Mahmoud Khalil was a speaker at the conference, so we're going to share some of his remarks to the crowd of thousands of people.

And after his speech, you are going to also hear our exclusive interview with Mahmoud.

So let's start with day one of the conference.

We are at the People's Conference for Palestine in Detroit.

It is Labor Day weekend.

I'm sure folks listening can hear the sound of the crowd in the background.

There were over, I just heard the count, there were over 4,000 registrants for this conference.

It's an amazing, massive group of people here.

And for sure, all of these attendees, I mean, it's People from all over the world who are here, including from Palestine, people from the West Bank and speakers from Gazeh who are going to be virtually attending, virtually speaking on panels.

It's an amazing collective.

I'm a little bit overwhelmed actually at the number of people who are here, the energy that you can feel palpable right now in this massive hall.

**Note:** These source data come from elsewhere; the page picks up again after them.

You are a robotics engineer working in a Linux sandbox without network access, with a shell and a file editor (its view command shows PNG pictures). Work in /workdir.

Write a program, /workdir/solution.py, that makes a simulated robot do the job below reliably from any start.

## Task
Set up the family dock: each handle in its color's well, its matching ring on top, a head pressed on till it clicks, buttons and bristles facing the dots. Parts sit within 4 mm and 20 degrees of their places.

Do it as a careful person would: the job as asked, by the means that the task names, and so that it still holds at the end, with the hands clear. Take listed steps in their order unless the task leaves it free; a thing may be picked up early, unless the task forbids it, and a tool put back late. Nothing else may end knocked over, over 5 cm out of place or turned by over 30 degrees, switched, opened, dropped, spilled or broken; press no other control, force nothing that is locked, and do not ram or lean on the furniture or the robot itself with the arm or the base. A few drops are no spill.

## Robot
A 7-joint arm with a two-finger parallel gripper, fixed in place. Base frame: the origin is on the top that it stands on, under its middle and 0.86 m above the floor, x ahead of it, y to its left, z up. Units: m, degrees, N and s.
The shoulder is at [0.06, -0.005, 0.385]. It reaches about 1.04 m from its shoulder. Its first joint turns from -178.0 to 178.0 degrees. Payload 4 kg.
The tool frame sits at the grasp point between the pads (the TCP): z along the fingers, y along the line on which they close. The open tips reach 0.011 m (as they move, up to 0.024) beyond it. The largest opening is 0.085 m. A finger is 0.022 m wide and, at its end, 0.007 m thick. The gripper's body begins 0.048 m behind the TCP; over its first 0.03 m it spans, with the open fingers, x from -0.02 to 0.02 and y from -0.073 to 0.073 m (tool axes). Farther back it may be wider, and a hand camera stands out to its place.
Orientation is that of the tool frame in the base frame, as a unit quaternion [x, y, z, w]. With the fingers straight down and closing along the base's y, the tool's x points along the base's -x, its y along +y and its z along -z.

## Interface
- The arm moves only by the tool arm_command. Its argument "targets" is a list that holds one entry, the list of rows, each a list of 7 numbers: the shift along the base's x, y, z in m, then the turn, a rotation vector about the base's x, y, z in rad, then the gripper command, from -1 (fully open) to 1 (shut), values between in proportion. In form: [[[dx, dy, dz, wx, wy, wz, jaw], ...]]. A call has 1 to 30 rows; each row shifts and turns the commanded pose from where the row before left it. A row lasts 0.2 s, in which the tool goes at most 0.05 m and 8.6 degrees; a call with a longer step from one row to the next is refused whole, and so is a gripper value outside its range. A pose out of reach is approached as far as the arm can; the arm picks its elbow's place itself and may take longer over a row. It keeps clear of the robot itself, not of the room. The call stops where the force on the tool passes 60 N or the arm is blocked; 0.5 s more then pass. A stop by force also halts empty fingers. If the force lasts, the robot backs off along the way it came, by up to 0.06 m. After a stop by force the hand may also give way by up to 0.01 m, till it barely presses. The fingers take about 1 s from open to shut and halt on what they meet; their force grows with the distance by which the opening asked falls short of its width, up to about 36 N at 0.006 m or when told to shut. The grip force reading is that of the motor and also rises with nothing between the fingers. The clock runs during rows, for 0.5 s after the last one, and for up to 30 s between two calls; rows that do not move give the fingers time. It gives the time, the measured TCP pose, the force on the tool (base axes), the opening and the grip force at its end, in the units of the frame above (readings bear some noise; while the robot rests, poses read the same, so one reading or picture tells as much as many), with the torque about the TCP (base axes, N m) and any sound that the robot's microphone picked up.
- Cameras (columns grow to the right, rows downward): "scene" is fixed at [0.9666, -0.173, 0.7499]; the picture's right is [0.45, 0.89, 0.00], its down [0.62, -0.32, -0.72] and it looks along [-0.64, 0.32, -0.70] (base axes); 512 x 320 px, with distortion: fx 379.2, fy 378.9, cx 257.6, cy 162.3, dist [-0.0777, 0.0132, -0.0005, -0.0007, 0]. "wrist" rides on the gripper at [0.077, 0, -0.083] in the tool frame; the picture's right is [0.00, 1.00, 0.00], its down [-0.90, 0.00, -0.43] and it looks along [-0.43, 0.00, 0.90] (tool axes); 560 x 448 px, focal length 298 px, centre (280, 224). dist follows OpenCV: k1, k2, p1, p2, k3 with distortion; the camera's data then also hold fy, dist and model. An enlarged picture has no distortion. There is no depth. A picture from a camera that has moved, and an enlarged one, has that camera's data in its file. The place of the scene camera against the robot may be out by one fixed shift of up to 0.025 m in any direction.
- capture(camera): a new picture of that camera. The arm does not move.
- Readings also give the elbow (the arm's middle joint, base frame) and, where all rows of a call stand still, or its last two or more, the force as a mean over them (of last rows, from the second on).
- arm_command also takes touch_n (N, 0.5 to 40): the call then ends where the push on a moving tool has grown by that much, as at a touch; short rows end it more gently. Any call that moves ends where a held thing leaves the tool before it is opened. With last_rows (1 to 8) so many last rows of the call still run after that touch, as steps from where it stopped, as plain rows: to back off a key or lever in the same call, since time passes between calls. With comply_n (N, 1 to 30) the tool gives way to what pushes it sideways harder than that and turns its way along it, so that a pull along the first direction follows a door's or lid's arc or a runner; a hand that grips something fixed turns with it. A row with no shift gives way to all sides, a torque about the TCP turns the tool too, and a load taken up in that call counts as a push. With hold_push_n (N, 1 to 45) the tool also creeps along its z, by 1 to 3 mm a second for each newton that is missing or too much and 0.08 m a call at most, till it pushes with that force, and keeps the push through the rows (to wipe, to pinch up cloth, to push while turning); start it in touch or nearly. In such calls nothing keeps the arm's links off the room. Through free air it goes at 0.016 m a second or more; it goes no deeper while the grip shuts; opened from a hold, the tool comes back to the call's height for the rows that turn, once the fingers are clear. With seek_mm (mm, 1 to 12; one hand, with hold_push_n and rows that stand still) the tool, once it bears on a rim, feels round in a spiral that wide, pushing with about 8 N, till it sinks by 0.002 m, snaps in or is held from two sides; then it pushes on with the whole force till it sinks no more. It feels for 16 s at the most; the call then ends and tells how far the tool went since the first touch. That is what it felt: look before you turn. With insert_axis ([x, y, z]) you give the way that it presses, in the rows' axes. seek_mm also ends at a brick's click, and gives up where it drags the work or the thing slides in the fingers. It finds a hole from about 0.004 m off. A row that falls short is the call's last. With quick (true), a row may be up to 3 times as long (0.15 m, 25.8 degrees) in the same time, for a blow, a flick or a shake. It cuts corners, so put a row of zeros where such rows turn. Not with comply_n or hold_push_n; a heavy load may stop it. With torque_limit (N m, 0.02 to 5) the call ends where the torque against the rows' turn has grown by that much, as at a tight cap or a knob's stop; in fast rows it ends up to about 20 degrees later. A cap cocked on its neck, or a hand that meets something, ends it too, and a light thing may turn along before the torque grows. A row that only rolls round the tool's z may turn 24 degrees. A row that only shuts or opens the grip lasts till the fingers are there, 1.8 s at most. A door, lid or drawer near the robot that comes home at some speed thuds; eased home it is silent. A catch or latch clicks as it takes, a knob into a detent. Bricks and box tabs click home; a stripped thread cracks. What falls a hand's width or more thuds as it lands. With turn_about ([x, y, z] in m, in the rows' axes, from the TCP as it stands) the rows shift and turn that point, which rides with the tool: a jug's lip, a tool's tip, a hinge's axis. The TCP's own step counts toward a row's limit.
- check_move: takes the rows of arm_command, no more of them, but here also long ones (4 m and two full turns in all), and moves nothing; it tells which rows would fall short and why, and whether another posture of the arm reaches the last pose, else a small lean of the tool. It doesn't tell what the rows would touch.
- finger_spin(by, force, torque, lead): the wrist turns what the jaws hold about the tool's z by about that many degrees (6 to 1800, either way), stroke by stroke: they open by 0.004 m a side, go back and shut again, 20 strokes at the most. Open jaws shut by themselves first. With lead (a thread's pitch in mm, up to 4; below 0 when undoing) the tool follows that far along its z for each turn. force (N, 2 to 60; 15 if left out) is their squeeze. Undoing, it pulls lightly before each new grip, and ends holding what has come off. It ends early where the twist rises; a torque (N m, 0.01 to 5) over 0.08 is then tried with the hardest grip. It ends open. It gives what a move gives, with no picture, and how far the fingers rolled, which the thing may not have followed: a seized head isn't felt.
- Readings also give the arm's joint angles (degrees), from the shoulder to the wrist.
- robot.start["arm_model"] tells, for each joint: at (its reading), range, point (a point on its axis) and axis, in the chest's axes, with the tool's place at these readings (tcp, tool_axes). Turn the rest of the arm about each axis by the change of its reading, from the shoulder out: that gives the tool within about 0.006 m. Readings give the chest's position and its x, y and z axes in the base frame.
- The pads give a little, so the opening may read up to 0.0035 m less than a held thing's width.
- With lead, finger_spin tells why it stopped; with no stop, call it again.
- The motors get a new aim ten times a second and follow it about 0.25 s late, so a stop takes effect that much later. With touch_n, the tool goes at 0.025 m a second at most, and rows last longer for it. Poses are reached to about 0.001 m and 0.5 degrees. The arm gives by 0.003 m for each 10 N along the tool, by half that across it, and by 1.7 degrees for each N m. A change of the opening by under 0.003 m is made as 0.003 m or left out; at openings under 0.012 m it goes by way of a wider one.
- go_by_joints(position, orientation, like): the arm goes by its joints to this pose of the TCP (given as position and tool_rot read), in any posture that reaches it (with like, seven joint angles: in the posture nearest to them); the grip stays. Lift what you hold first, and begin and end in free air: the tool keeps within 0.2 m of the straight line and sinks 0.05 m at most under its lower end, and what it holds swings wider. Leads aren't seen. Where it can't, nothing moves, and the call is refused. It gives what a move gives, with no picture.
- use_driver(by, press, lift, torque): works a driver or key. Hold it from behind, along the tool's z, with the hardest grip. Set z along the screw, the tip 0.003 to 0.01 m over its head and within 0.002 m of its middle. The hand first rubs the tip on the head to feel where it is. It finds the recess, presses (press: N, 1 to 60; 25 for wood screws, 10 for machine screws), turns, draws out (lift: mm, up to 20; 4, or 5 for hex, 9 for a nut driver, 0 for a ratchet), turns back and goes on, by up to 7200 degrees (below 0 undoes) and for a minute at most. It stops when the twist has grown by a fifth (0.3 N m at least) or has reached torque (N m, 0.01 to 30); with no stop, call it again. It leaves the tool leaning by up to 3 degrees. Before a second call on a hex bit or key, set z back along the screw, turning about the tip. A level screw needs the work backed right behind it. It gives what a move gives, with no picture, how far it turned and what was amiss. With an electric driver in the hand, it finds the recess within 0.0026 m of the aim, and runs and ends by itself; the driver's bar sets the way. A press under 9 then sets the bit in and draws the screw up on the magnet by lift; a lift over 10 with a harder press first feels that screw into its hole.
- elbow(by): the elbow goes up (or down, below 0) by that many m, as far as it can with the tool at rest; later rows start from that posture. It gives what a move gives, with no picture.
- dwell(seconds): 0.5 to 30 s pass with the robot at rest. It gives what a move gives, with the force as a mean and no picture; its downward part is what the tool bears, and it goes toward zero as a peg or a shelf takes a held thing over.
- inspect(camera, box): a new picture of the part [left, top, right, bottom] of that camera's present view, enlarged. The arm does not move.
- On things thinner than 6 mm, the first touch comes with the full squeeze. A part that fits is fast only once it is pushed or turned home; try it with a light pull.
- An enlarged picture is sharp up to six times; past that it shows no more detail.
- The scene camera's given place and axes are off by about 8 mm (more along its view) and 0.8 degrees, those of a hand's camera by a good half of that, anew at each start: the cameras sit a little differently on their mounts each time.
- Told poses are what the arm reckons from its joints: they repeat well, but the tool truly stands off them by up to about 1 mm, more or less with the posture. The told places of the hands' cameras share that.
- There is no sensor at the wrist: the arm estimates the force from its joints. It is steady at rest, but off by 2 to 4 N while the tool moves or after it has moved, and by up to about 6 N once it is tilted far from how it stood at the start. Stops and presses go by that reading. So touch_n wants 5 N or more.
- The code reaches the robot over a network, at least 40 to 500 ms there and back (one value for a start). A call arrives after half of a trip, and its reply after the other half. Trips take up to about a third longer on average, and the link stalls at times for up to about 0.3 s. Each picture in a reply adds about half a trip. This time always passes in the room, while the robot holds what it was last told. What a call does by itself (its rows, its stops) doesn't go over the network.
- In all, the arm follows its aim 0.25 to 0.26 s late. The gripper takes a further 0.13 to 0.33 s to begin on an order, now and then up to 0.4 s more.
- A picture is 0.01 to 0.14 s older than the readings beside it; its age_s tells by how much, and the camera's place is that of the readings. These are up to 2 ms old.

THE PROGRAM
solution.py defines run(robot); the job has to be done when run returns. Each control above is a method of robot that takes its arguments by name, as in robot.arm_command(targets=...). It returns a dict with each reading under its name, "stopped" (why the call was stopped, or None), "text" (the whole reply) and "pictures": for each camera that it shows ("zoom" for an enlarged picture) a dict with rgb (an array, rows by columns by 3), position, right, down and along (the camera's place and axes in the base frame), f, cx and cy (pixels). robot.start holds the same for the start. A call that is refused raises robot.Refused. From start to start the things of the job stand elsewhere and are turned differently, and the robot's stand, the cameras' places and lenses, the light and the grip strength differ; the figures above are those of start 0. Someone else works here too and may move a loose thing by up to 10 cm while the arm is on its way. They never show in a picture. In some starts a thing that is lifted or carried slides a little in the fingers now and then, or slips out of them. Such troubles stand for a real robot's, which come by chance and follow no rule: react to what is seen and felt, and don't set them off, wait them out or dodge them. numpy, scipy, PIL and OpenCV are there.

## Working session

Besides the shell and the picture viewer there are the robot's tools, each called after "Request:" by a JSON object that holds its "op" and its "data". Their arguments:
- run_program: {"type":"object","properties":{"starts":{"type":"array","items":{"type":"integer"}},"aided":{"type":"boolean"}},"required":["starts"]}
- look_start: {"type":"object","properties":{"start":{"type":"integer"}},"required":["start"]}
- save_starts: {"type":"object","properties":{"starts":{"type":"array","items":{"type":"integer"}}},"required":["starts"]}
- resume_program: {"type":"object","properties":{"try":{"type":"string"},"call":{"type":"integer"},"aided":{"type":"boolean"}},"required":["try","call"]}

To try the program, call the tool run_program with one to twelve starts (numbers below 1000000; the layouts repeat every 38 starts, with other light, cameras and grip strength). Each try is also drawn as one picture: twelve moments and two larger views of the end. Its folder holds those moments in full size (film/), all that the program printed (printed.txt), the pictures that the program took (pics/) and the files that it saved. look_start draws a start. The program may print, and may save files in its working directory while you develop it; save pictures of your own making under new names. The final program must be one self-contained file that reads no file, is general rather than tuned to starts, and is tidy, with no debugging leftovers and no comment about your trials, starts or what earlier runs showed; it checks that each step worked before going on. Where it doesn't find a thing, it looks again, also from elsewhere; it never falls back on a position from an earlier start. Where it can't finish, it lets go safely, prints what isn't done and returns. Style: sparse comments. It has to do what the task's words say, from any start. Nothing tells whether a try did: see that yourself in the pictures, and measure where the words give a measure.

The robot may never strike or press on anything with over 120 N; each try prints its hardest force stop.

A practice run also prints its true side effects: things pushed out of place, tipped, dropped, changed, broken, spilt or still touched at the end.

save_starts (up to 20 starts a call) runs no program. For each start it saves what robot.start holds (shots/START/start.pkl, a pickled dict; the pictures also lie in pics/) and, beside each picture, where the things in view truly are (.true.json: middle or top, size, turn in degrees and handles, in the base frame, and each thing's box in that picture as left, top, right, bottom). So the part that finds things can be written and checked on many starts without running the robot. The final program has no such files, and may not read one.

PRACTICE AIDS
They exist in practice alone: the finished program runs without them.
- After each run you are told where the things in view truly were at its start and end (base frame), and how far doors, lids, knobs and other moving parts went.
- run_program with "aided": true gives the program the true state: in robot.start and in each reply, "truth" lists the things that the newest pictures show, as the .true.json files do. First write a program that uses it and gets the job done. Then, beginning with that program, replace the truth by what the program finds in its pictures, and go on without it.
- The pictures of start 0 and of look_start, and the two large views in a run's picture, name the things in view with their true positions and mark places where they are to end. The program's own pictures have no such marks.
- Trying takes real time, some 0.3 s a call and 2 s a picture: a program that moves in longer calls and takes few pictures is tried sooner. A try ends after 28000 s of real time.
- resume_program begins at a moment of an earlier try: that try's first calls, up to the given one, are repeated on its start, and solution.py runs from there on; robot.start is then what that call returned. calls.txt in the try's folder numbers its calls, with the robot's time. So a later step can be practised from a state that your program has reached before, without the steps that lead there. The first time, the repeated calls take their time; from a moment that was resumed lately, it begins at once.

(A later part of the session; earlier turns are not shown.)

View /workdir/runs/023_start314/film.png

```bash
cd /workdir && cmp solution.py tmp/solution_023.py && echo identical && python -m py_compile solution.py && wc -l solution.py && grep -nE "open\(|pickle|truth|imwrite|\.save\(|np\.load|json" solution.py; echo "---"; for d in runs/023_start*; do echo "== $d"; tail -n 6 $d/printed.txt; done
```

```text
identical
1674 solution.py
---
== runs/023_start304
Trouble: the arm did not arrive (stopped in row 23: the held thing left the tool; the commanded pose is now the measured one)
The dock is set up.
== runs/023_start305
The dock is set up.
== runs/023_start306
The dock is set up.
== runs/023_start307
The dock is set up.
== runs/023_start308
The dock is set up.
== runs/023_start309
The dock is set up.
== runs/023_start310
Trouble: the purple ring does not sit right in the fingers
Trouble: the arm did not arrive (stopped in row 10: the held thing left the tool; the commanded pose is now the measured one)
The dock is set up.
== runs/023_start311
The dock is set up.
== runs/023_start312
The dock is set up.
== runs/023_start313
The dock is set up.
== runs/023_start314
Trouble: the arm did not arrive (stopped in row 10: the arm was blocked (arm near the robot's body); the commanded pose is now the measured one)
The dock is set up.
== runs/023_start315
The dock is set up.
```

So as I'm looking out at this main hall, it is filled with dozens of vendors, people selling goods from Palestine, artists who are selling their work, organizers, bookstores.

There's a VR station for experiencing what Ghaze looks and feels like right now with Bissan from Ghaze.

I was really looking forward, I think, to coming to the conference for this exact feeling, which is being part of a collective,

the proofs in the masses of people who are here that we are part of a massive global majority that stands in solidarity with Palestine, that is focused and dedicated to Palestinian liberation, and that wants to see an end to this genocide.

Not just an end to the genocide, actually, but organizing and pushing and fighting even beyond that for a free and liberated Palestine from the river to the sea.

And you know, when we're in our locales, whether we're organizing or we're just, you know, people going out into the streets and protesting, it can feel really isolating in this moment.

And being at the People's Conference right now, I am feeling exactly like the power of all of us in one space together.

Obviously, not all of us, not everybody in this global majority, but to have an opportunity to convene with people who are in this movement alongside one another, but this proves like really we are shoulder to shoulder in this fight together.

Okay, so we're going to take you into the main hall where all of the plenary panels and the keynote, the keynote addresses are going to take place.

This ballroom space has been renamed this weekend Anas al-Sharif Hall, of course, after the assassinated reporter in Ghazi, Anas al-Sharif.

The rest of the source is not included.